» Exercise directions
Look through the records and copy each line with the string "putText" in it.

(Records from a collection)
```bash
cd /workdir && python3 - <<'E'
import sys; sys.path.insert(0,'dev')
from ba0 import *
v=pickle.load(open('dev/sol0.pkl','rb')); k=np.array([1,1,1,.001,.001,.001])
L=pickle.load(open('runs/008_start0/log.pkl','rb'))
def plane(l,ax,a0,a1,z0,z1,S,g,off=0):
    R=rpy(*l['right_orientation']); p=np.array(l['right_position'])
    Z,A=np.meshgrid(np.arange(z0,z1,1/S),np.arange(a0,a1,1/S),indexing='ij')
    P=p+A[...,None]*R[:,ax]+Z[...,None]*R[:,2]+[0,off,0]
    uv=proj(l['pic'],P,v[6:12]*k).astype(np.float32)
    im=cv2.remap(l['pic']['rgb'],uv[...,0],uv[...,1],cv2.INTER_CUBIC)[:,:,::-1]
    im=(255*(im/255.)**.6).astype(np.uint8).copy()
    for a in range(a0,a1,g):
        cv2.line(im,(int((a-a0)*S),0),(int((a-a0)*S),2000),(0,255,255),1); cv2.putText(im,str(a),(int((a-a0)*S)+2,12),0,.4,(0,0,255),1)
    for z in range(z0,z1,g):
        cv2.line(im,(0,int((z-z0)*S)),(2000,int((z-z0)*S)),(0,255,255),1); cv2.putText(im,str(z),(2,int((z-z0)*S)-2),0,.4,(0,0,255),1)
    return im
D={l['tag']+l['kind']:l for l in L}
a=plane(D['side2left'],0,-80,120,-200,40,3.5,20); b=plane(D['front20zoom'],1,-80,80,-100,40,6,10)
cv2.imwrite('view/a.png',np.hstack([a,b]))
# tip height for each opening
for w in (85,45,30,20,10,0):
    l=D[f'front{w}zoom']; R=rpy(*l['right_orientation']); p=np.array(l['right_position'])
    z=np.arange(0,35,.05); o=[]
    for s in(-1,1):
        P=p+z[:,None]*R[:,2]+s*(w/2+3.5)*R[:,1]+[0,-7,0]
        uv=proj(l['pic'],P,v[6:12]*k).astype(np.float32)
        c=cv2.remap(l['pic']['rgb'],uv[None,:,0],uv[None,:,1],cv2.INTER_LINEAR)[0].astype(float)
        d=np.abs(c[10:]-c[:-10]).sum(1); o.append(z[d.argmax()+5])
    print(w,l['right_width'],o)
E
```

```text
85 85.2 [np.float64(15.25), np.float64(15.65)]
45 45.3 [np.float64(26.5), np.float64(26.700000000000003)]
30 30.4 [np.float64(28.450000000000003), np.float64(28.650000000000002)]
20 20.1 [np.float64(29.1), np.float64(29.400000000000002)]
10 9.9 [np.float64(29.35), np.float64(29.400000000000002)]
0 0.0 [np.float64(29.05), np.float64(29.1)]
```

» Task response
        cv2.line(im,(int((a-a0)*S),0),(int((a-a0)*S),2000),(0,255,255),1); cv2.putText(im,str(a),(int((a-a0)*S)+2,12),0,.4,(0,0,255),1)
        cv2.line(im,(0,int((z-z0)*S)),(2000,int((z-z0)*S)),(0,255,255),1); cv2.putText(im,str(z),(2,int((z-z0)*S)-2),0,.4,(0,0,255),1)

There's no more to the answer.